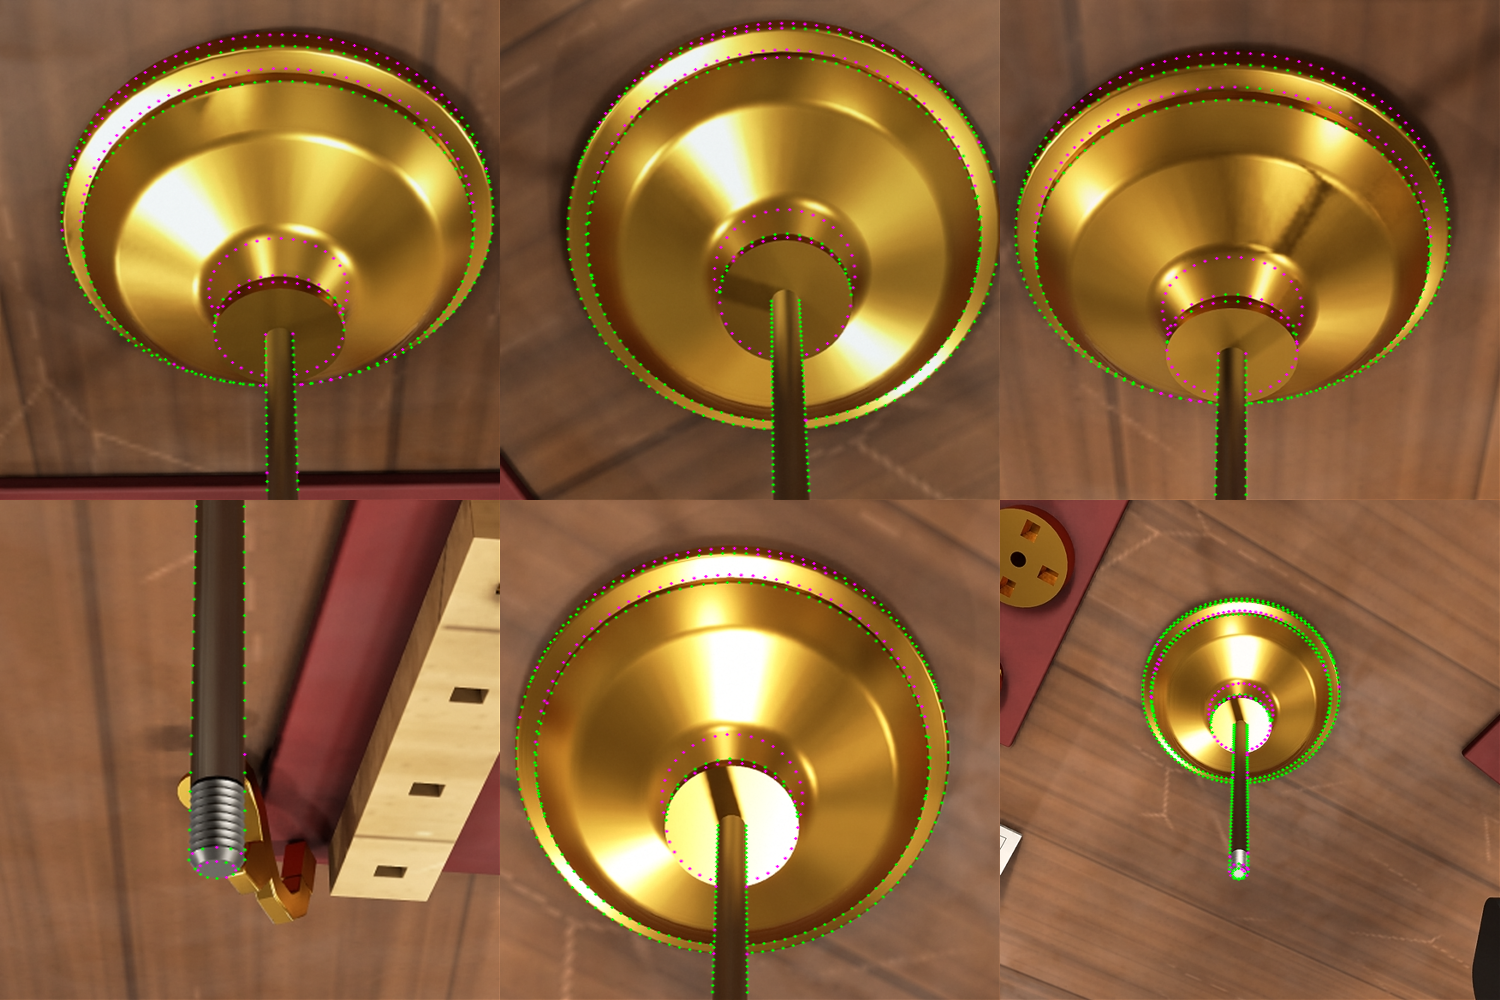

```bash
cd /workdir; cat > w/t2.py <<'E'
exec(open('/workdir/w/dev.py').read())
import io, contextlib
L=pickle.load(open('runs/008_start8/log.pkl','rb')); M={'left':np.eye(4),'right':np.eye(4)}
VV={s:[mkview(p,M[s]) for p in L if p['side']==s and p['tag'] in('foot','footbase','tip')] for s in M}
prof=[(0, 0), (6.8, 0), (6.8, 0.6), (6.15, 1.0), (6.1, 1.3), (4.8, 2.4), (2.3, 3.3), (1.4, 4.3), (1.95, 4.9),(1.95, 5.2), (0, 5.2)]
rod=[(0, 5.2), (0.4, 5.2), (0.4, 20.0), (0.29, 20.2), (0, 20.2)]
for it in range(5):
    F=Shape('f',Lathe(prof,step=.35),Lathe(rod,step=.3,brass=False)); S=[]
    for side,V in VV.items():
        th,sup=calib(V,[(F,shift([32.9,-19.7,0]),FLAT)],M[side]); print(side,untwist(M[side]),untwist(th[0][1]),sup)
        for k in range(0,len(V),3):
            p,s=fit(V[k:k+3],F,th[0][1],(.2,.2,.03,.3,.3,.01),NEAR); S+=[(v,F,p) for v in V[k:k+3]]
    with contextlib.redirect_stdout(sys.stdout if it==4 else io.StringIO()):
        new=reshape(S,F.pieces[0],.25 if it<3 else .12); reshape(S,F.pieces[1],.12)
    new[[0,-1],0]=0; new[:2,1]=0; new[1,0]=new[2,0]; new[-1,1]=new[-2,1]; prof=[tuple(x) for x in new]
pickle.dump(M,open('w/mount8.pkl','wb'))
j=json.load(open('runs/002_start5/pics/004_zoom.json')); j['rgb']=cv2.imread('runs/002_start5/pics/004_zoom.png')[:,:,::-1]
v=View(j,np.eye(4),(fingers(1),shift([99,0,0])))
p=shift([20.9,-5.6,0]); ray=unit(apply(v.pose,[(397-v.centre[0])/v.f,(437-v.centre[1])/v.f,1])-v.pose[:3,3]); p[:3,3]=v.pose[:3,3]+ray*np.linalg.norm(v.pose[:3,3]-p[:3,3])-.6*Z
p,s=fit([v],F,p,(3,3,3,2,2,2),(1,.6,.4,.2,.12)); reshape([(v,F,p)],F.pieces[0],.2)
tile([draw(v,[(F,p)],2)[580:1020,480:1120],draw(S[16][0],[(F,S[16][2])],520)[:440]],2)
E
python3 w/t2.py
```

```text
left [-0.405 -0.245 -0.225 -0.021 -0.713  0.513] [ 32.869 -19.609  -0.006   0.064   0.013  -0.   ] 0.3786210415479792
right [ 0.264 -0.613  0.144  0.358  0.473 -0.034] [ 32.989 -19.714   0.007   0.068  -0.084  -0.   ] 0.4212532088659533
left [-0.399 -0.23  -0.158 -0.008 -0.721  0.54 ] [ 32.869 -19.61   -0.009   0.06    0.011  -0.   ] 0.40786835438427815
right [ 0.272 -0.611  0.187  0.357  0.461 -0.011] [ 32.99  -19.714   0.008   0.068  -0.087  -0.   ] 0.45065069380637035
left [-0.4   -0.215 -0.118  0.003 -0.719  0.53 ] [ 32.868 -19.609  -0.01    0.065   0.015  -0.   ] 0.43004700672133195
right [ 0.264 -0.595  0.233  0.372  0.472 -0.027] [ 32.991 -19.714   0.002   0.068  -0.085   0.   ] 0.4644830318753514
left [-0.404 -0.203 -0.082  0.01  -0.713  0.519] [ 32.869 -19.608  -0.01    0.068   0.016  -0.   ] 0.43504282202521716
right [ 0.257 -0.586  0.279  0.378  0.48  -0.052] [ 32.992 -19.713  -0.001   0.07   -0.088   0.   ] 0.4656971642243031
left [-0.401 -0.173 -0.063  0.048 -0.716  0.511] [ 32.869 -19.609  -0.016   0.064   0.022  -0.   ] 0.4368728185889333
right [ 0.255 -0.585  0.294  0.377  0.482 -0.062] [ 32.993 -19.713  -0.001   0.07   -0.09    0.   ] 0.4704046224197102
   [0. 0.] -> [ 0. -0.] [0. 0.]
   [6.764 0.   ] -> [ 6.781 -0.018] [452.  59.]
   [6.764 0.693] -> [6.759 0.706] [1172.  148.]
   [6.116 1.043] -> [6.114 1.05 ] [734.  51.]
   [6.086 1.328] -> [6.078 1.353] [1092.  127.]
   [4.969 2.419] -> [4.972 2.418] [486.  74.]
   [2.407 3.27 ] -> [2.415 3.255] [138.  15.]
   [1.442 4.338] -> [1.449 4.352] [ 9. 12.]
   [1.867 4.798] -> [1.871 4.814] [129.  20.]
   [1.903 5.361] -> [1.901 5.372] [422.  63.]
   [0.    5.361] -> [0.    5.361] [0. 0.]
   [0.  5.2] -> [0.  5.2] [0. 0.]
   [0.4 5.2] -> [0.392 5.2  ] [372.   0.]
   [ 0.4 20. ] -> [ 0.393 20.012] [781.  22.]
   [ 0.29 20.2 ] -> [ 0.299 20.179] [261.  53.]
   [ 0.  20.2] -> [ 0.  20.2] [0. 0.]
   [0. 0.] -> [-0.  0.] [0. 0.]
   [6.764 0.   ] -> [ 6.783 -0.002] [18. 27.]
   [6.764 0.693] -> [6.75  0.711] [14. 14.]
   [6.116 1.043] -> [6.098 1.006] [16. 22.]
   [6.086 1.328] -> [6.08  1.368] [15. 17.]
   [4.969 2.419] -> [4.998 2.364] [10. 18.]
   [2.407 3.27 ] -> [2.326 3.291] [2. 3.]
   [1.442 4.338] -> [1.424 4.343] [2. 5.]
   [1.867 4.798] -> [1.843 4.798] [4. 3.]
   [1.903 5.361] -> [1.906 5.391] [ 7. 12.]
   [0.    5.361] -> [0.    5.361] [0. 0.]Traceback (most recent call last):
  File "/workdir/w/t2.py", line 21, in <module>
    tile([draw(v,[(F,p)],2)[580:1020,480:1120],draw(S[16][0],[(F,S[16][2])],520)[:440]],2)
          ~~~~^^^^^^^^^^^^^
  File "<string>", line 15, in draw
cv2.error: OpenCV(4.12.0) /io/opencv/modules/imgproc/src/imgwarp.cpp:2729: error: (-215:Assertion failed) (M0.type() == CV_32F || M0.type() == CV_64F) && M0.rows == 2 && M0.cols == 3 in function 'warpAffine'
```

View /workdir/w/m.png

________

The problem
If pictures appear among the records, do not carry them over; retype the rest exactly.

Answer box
```bash
cd /workdir; cat > w/t2.py <<'E'
exec(open('/workdir/w/dev.py').read())
import io, contextlib
L=pickle.load(open('runs/008_start8/log.pkl','rb')); M={'left':np.eye(4),'right':np.eye(4)}
VV={s:[mkview(p,M[s]) for p in L if p['side']==s and p['tag'] in('foot','footbase','tip')] for s in M}
prof=[(0, 0), (6.8, 0), (6.8, 0.6), (6.15, 1.0), (6.1, 1.3), (4.8, 2.4), (2.3, 3.3), (1.4, 4.3), (1.95, 4.9),(1.95, 5.2), (0, 5.2)]
rod=[(0, 5.2), (0.4, 5.2), (0.4, 20.0), (0.29, 20.2), (0, 20.2)]
for it in range(5):
    F=Shape('f',Lathe(prof,step=.35),Lathe(rod,step=.3,brass=False)); S=[]
    for side,V in VV.items():
        th,sup=calib(V,[(F,shift([32.9,-19.7,0]),FLAT)],M[side]); print(side,untwist(M[side]),untwist(th[0][1]),sup)
        for k in range(0,len(V),3):
            p,s=fit(V[k:k+3],F,th[0][1],(.2,.2,.03,.3,.3,.01),NEAR); S+=[(v,F,p) for v in V[k:k+3]]
    with contextlib.redirect_stdout(sys.stdout if it==4 else io.StringIO()):
        new=reshape(S,F.pieces[0],.25 if it<3 else .12); reshape(S,F.pieces[1],.12)
    new[[0,-1],0]=0; new[:2,1]=0; new[1,0]=new[2,0]; new[-1,1]=new[-2,1]; prof=[tuple(x) for x in new]
pickle.dump(M,open('w/mount8.pkl','wb'))
j=json.load(open('runs/002_start5/pics/004_zoom.json')); j['rgb']=cv2.imread('runs/002_start5/pics/004_zoom.png')[:,:,::-1]
v=View(j,np.eye(4),(fingers(1),shift([99,0,0])))
p=shift([20.9,-5.6,0]); ray=unit(apply(v.pose,[(397-v.centre[0])/v.f,(437-v.centre[1])/v.f,1])-v.pose[:3,3]); p[:3,3]=v.pose[:3,3]+ray*np.linalg.norm(v.pose[:3,3]-p[:3,3])-.6*Z
p,s=fit([v],F,p,(3,3,3,2,2,2),(1,.6,.4,.2,.12)); reshape([(v,F,p)],F.pieces[0],.2)
tile([draw(v,[(F,p)],2)[580:1020,480:1120],draw(S[16][0],[(F,S[16][2])],520)[:440]],2)
E
python3 w/t2.py
```

```text
left [-0.405 -0.245 -0.225 -0.021 -0.713  0.513] [ 32.869 -19.609  -0.006   0.064   0.013  -0.   ] 0.3786210415479792
right [ 0.264 -0.613  0.144  0.358  0.473 -0.034] [ 32.989 -19.714   0.007   0.068  -0.084  -0.   ] 0.4212532088659533
left [-0.399 -0.23  -0.158 -0.008 -0.721  0.54 ] [ 32.869 -19.61   -0.009   0.06    0.011  -0.   ] 0.40786835438427815
right [ 0.272 -0.611  0.187  0.357  0.461 -0.011] [ 32.99  -19.714   0.008   0.068  -0.087  -0.   ] 0.45065069380637035
left [-0.4   -0.215 -0.118  0.003 -0.719  0.53 ] [ 32.868 -19.609  -0.01    0.065   0.015  -0.   ] 0.43004700672133195
right [ 0.264 -0.595  0.233  0.372  0.472 -0.027] [ 32.991 -19.714   0.002   0.068  -0.085   0.   ] 0.4644830318753514
left [-0.404 -0.203 -0.082  0.01  -0.713  0.519] [ 32.869 -19.608  -0.01    0.068   0.016  -0.   ] 0.43504282202521716
right [ 0.257 -0.586  0.279  0.378  0.48  -0.052] [ 32.992 -19.713  -0.001   0.07   -0.088   0.   ] 0.4656971642243031
left [-0.401 -0.173 -0.063  0.048 -0.716  0.511] [ 32.869 -19.609  -0.016   0.064   0.022  -0.   ] 0.4368728185889333
right [ 0.255 -0.585  0.294  0.377  0.482 -0.062] [ 32.993 -19.713  -0.001   0.07   -0.09    0.   ] 0.4704046224197102
   [0. 0.] -> [ 0. -0.] [0. 0.]
   [6.764 0.   ] -> [ 6.781 -0.018] [452.  59.]
   [6.764 0.693] -> [6.759 0.706] [1172.  148.]
   [6.116 1.043] -> [6.114 1.05 ] [734.  51.]
   [6.086 1.328] -> [6.078 1.353] [1092.  127.]
   [4.969 2.419] -> [4.972 2.418] [486.  74.]
   [2.407 3.27 ] -> [2.415 3.255] [138.  15.]
   [1.442 4.338] -> [1.449 4.352] [ 9. 12.]
   [1.867 4.798] -> [1.871 4.814] [129.  20.]
   [1.903 5.361] -> [1.901 5.372] [422.  63.]
   [0.    5.361] -> [0.    5.361] [0. 0.]
   [0.  5.2] -> [0.  5.2] [0. 0.]
   [0.4 5.2] -> [0.392 5.2  ] [372.   0.]
   [ 0.4 20. ] -> [ 0.393 20.012] [781.  22.]
   [ 0.29 20.2 ] -> [ 0.299 20.179] [261.  53.]
   [ 0.  20.2] -> [ 0.  20.2] [0. 0.]
   [0. 0.] -> [-0.  0.] [0. 0.]
   [6.764 0.   ] -> [ 6.783 -0.002] [18. 27.]
   [6.764 0.693] -> [6.75  0.711] [14. 14.]
   [6.116 1.043] -> [6.098 1.006] [16. 22.]
   [6.086 1.328] -> [6.08  1.368] [15. 17.]
   [4.969 2.419] -> [4.998 2.364] [10. 18.]
   [2.407 3.27 ] -> [2.326 3.291] [2. 3.]
   [1.442 4.338] -> [1.424 4.343] [2. 5.]
   [1.867 4.798] -> [1.843 4.798] [4. 3.]
   [1.903 5.361] -> [1.906 5.391] [ 7. 12.]
   [0.    5.361] -> [0.    5.361] [0. 0.]Traceback (most recent call last):
  File "/workdir/w/t2.py", line 21, in <module>
    tile([draw(v,[(F,p)],2)[580:1020,480:1120],draw(S[16][0],[(F,S[16][2])],520)[:440]],2)
          ~~~~^^^^^^^^^^^^^
  File "<string>", line 15, in draw
cv2.error: OpenCV(4.12.0) /io/opencv/modules/imgproc/src/imgwarp.cpp:2729: error: (-215:Assertion failed) (M0.type() == CV_32F || M0.type() == CV_64F) && M0.rows == 2 && M0.cols == 3 in function 'warpAffine'
```

View /workdir/w/m.png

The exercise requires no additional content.